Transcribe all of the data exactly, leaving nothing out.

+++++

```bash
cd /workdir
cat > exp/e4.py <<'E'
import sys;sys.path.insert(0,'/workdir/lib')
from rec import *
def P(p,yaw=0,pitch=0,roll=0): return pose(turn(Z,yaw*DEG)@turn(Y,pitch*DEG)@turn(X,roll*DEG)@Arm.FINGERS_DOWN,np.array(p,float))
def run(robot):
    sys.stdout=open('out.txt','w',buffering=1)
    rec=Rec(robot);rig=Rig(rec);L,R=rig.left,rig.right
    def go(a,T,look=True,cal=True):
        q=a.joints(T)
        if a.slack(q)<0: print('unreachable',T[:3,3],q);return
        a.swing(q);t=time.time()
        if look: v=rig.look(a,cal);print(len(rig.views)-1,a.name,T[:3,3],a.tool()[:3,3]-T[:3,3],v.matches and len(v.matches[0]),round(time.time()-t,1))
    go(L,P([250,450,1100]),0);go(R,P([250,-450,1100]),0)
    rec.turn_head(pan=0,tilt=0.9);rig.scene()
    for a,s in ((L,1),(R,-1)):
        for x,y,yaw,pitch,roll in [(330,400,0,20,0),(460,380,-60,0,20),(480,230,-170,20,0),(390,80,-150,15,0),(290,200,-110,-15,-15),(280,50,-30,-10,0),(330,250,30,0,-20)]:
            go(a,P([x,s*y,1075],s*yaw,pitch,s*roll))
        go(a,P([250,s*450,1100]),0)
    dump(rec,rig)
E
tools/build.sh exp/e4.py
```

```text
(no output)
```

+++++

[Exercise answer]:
```bash
cd /workdir
cat > exp/e4.py <<'E'
import sys;sys.path.insert(0,'/workdir/lib')
from rec import *
def P(p,yaw=0,pitch=0,roll=0): return pose(turn(Z,yaw*DEG)@turn(Y,pitch*DEG)@turn(X,roll*DEG)@Arm.FINGERS_DOWN,np.array(p,float))
def run(robot):
    sys.stdout=open('out.txt','w',buffering=1)
    rec=Rec(robot);rig=Rig(rec);L,R=rig.left,rig.right
    def go(a,T,look=True,cal=True):
        q=a.joints(T)
        if a.slack(q)<0: print('unreachable',T[:3,3],q);return
        a.swing(q);t=time.time()
        if look: v=rig.look(a,cal);print(len(rig.views)-1,a.name,T[:3,3],a.tool()[:3,3]-T[:3,3],v.matches and len(v.matches[0]),round(time.time()-t,1))
    go(L,P([250,450,1100]),0);go(R,P([250,-450,1100]),0)
    rec.turn_head(pan=0,tilt=0.9);rig.scene()
    for a,s in ((L,1),(R,-1)):
        for x,y,yaw,pitch,roll in [(330,400,0,20,0),(460,380,-60,0,20),(480,230,-170,20,0),(390,80,-150,15,0),(290,200,-110,-15,-15),(280,50,-30,-10,0),(330,250,30,0,-20)]:
            go(a,P([x,s*y,1075],s*yaw,pitch,s*roll))
        go(a,P([250,s*450,1100]),0)
    dump(rec,rig)
E
tools/build.sh exp/e4.py
```

```text
(no output)
```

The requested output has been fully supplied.